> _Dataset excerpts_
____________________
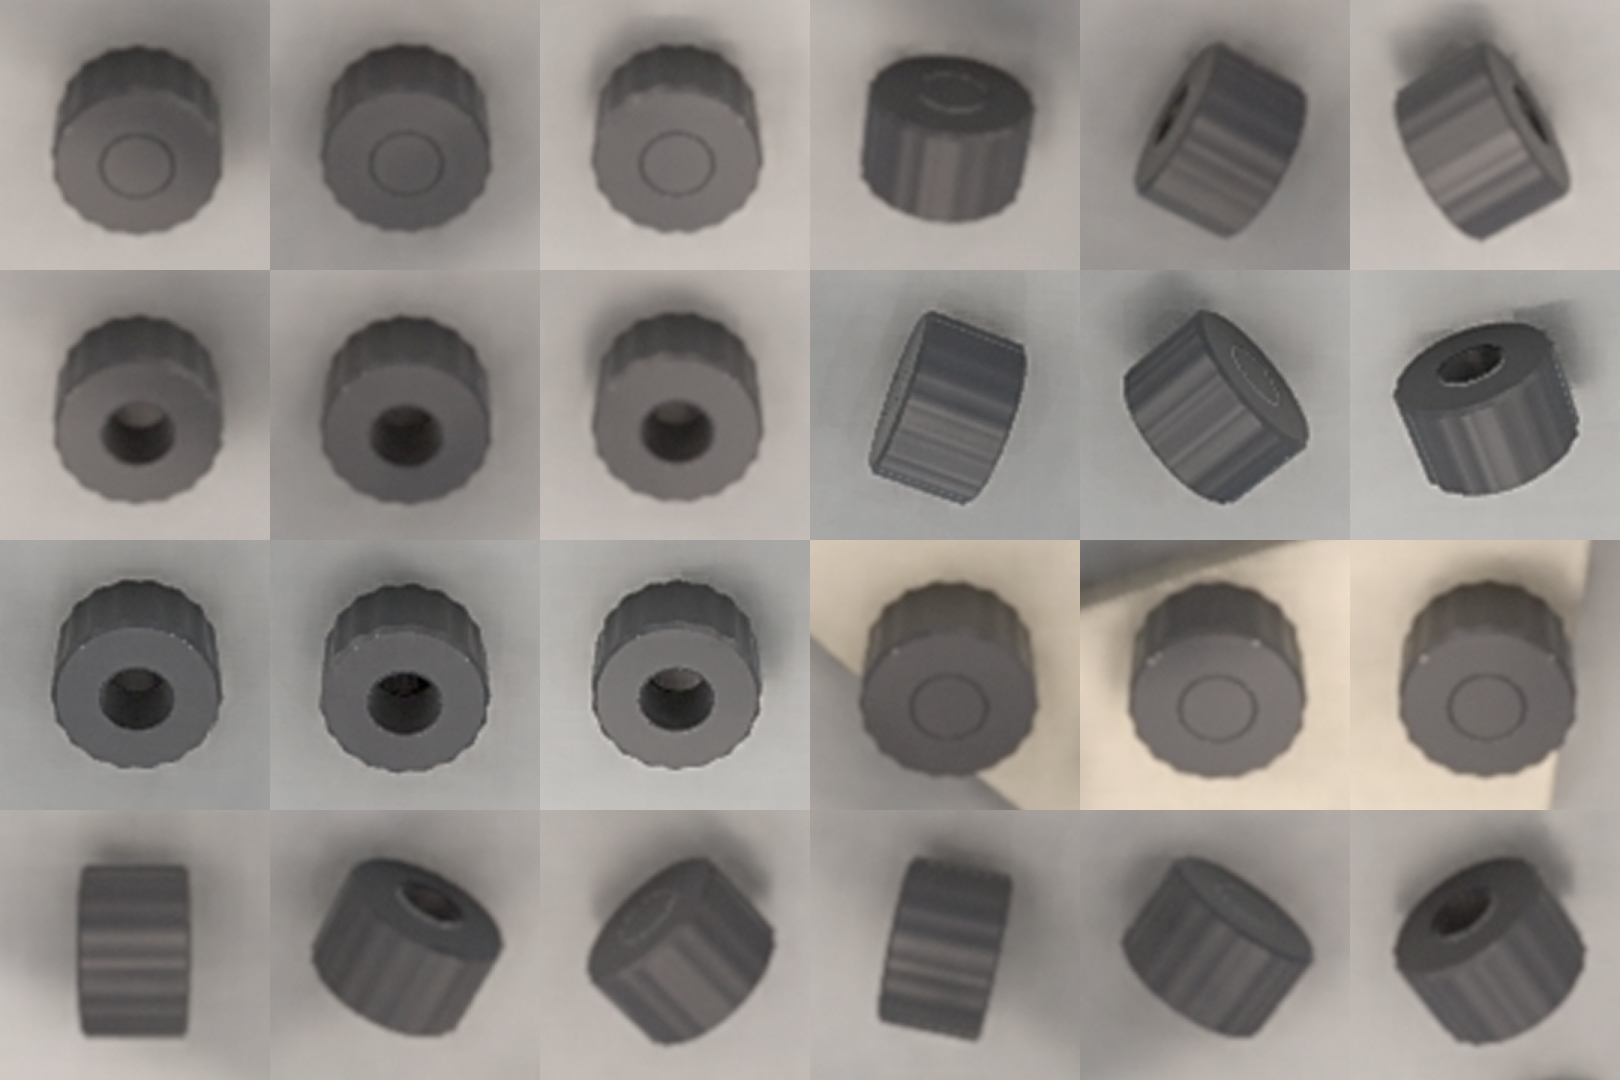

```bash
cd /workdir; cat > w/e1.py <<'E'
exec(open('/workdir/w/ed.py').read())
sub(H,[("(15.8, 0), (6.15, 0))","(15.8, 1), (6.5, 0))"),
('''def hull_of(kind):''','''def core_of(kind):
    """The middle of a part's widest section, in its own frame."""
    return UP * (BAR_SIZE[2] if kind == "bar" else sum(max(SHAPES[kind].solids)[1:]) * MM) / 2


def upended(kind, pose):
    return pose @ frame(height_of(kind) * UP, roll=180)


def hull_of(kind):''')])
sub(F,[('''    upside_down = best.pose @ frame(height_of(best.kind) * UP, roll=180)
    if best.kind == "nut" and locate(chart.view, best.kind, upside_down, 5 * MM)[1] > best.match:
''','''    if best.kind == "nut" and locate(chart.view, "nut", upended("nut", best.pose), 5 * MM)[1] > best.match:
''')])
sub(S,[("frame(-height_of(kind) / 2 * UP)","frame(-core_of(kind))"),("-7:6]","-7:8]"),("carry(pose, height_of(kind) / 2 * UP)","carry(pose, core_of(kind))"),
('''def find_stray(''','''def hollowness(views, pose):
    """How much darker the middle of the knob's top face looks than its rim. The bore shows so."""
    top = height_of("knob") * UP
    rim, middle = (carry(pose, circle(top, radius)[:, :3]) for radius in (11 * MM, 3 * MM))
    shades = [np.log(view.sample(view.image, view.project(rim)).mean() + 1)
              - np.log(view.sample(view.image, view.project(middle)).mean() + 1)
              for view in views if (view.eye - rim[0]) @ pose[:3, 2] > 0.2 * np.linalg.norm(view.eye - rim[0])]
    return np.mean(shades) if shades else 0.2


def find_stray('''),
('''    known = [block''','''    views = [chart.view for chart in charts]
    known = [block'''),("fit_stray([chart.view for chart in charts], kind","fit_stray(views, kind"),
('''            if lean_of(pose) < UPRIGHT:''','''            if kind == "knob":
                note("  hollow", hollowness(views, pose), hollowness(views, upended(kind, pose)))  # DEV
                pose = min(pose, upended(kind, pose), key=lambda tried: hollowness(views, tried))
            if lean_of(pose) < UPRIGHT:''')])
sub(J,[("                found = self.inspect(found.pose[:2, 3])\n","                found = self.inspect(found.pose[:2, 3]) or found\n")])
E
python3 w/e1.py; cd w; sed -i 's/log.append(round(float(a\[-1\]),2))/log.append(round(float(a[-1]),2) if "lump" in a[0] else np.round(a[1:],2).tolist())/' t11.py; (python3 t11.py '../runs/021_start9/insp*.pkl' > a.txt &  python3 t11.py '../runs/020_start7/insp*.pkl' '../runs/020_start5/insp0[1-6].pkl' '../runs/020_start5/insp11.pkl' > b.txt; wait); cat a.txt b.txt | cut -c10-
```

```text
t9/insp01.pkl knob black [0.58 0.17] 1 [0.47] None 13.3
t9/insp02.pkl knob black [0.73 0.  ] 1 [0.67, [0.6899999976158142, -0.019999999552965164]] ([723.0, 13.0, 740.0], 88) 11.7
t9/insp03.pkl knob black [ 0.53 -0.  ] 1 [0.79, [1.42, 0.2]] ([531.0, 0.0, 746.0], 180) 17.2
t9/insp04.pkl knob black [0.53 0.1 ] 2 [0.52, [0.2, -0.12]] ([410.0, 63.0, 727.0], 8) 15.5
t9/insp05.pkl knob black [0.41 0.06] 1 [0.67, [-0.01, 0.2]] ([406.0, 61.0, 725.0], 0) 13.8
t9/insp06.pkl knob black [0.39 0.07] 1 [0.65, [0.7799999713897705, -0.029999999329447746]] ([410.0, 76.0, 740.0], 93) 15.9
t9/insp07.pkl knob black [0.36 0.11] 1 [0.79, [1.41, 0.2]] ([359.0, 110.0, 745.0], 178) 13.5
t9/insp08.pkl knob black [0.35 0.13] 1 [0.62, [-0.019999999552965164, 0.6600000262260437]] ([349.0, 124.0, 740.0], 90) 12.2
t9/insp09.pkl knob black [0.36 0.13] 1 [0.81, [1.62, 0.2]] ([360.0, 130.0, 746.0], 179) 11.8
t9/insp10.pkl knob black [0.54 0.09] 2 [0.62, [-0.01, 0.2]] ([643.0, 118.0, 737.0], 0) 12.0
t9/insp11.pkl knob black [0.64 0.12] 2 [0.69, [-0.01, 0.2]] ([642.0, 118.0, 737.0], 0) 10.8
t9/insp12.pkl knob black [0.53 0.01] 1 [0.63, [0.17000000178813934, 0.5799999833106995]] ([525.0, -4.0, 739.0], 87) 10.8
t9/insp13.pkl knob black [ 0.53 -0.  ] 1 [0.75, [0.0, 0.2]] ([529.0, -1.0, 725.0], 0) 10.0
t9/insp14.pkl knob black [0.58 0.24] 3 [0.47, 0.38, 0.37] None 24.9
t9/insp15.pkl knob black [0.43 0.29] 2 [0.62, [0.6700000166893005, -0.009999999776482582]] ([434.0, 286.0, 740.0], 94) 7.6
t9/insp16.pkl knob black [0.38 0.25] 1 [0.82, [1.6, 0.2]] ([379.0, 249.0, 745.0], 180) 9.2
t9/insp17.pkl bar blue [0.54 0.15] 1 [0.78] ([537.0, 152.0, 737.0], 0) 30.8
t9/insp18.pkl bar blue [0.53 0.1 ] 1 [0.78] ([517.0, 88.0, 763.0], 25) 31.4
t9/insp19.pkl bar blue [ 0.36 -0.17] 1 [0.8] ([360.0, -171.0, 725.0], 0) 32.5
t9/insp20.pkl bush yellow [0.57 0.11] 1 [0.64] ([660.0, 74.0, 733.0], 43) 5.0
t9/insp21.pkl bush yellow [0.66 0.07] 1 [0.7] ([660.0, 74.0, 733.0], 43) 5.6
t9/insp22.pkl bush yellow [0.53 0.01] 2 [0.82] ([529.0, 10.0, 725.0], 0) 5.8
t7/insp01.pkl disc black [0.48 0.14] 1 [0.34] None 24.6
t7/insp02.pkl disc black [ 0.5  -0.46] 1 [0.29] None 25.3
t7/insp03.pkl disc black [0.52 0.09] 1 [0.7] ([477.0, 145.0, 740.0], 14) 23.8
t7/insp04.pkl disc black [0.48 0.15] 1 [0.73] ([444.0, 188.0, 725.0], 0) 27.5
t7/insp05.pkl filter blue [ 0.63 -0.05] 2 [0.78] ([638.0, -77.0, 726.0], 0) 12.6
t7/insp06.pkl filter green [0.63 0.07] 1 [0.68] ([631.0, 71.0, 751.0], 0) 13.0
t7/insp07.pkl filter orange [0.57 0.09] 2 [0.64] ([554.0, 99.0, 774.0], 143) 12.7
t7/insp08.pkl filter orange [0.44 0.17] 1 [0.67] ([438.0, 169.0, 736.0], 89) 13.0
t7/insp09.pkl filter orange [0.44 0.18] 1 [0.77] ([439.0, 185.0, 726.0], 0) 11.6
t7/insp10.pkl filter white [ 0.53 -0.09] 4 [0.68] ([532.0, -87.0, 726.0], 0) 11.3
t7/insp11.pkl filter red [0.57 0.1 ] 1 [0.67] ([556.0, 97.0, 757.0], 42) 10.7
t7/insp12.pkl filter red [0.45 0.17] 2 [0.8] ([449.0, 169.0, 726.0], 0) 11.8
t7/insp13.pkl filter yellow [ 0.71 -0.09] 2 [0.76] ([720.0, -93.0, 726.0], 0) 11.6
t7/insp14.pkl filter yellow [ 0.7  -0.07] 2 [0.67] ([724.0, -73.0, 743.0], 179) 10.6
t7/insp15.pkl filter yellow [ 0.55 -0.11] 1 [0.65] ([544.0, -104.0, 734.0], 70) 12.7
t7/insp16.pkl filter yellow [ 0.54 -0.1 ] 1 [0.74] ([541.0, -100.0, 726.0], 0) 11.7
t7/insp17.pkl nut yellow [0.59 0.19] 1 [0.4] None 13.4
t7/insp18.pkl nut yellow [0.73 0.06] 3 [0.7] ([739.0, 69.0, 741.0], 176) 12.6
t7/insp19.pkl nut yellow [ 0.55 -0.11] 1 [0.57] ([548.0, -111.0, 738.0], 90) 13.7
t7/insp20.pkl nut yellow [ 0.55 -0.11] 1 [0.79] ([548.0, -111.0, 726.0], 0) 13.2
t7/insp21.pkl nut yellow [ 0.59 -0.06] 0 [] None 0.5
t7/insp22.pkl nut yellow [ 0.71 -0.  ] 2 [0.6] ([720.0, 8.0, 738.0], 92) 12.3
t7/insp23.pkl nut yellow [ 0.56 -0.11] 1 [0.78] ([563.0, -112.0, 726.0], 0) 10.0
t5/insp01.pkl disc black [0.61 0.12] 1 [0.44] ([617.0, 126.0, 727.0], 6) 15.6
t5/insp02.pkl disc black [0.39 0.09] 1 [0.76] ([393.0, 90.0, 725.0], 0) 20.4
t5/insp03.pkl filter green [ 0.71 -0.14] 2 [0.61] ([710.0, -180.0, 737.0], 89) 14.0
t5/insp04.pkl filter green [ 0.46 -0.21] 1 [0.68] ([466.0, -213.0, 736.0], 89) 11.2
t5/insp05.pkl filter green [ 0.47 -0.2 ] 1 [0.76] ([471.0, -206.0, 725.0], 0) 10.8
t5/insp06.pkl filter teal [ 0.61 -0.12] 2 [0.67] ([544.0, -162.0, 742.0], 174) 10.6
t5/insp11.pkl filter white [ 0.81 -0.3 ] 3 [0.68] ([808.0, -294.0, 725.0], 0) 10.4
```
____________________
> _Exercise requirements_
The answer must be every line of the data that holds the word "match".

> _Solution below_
    if best.kind == "nut" and locate(chart.view, best.kind, upside_down, 5 * MM)[1] > best.match:
''','''    if best.kind == "nut" and locate(chart.view, "nut", upended("nut", best.pose), 5 * MM)[1] > best.match:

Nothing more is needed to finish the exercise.